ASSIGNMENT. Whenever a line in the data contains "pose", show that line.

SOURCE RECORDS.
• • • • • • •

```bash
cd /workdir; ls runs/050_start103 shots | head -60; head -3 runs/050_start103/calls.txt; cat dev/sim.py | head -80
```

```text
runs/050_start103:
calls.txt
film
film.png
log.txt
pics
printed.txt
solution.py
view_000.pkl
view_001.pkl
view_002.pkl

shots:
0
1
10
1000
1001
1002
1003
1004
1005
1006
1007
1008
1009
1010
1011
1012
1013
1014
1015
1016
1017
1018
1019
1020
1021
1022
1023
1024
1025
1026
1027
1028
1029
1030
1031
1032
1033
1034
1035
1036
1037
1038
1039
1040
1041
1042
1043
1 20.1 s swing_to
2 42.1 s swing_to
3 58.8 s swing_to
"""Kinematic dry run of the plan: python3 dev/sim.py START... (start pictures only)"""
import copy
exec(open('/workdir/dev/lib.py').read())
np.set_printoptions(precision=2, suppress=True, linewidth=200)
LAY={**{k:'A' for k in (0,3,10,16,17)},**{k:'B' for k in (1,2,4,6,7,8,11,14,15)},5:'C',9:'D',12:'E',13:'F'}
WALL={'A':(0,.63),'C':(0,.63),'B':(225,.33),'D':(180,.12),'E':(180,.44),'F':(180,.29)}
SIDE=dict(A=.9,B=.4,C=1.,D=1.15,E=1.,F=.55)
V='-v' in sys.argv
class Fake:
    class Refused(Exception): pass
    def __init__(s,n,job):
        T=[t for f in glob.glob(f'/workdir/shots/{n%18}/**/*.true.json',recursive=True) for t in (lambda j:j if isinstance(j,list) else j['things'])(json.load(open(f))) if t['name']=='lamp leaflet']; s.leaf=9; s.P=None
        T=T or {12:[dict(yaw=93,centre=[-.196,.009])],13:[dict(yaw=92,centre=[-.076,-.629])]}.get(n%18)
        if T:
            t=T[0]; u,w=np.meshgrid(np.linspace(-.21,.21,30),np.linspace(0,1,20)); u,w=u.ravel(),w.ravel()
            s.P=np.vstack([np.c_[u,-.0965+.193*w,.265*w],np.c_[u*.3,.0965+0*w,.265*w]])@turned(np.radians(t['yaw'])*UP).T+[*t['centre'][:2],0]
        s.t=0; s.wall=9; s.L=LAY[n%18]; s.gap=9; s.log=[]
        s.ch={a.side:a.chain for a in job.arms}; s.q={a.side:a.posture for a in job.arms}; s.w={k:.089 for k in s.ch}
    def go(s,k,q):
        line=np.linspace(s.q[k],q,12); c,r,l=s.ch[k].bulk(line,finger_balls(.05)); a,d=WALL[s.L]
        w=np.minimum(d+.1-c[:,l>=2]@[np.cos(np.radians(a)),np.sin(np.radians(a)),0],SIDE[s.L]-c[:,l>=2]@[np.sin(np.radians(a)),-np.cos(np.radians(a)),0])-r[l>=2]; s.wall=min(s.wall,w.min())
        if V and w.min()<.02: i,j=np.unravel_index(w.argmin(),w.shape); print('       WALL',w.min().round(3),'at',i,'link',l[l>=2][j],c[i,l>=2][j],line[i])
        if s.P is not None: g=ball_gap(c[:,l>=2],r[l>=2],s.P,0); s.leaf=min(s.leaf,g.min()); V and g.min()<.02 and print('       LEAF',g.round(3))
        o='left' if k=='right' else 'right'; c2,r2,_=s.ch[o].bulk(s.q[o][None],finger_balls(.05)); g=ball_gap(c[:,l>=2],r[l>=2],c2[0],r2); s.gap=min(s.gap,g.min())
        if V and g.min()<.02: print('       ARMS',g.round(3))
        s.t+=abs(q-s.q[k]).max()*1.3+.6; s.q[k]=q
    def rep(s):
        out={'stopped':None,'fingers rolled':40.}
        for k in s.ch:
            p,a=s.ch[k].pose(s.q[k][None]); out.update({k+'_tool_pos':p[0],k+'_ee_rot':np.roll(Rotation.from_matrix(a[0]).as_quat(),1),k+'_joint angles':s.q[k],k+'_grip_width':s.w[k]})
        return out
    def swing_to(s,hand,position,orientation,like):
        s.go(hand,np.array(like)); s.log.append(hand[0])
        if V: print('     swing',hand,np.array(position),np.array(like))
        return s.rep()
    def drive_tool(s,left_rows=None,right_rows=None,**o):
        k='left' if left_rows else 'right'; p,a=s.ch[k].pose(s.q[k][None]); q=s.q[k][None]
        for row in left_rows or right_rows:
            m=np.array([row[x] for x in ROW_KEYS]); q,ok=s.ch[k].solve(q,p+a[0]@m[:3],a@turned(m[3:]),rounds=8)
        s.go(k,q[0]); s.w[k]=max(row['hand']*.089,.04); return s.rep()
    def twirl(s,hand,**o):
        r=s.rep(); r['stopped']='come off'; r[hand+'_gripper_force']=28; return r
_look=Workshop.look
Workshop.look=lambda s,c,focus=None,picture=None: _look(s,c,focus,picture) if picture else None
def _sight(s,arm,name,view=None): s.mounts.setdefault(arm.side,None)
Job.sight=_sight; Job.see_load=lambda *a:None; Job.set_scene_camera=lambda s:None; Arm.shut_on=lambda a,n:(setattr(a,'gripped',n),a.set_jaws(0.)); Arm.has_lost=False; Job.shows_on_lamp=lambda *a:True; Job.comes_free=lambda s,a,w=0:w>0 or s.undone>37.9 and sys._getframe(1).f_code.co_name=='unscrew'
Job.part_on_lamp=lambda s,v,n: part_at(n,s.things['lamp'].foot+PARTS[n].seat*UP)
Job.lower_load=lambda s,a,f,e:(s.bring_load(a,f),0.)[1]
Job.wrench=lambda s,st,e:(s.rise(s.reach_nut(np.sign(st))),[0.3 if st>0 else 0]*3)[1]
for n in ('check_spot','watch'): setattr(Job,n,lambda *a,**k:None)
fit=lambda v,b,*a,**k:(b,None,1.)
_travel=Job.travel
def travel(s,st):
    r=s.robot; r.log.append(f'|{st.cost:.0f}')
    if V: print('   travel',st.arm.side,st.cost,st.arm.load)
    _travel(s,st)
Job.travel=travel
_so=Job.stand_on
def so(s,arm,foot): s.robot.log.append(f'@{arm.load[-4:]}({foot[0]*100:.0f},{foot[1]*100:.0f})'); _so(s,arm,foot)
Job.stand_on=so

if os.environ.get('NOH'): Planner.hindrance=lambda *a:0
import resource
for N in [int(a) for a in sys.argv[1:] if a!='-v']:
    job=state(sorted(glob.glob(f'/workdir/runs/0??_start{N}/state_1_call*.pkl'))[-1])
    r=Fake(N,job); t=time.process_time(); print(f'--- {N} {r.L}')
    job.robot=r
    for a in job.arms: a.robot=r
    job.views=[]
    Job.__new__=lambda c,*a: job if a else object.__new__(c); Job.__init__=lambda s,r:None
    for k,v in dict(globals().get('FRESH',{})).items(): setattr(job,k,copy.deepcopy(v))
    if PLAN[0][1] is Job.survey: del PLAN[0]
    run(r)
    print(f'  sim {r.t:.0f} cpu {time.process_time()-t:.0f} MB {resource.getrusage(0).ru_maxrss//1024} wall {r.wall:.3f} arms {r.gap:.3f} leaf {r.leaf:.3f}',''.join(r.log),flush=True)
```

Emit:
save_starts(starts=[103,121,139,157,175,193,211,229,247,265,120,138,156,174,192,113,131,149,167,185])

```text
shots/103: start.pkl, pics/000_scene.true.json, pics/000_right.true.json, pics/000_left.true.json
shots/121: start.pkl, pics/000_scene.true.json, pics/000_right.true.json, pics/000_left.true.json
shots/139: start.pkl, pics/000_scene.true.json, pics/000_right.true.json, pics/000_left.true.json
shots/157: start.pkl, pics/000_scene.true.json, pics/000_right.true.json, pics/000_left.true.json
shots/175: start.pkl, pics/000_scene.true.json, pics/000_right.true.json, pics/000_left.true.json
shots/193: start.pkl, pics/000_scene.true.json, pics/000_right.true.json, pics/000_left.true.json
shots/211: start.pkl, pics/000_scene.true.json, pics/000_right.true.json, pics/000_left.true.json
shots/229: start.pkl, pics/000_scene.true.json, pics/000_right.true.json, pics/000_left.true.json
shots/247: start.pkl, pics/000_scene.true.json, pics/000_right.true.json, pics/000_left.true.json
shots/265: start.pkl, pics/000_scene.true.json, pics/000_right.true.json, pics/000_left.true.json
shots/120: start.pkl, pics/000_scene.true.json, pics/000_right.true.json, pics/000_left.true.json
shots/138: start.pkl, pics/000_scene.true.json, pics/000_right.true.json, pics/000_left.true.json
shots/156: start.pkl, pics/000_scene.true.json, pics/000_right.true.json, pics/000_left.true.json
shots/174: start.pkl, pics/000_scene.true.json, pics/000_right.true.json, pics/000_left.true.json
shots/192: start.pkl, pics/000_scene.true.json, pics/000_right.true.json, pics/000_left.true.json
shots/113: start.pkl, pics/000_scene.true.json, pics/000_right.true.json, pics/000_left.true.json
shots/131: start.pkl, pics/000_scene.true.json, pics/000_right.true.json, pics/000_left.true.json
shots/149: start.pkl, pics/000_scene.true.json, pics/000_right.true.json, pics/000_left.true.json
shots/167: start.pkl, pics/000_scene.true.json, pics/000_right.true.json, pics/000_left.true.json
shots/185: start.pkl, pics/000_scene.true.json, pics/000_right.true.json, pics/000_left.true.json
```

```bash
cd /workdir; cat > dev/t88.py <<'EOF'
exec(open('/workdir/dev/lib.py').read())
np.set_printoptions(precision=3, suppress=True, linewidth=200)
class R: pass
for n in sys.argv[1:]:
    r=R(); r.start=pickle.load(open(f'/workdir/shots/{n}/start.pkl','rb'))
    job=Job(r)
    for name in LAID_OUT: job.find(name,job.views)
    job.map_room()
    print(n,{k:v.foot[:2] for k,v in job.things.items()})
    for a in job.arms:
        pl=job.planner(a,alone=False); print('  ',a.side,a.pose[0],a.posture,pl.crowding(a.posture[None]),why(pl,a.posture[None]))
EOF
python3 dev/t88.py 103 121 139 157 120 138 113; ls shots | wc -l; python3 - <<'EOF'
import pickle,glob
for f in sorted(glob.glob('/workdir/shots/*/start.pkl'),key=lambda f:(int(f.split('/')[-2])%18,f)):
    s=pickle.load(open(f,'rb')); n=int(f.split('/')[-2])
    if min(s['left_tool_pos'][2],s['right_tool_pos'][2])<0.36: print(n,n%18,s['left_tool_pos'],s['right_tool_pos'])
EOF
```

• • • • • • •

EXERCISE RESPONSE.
            p,a=s.ch[k].pose(s.q[k][None]); out.update({k+'_tool_pos':p[0],k+'_ee_rot':np.roll(Rotation.from_matrix(a[0]).as_quat(),1),k+'_joint angles':s.q[k],k+'_grip_width':s.w[k]})
        k='left' if left_rows else 'right'; p,a=s.ch[k].pose(s.q[k][None]); q=s.q[k][None]
        pl=job.planner(a,alone=False); print('  ',a.side,a.pose[0],a.posture,pl.crowding(a.posture[None]),why(pl,a.posture[None]))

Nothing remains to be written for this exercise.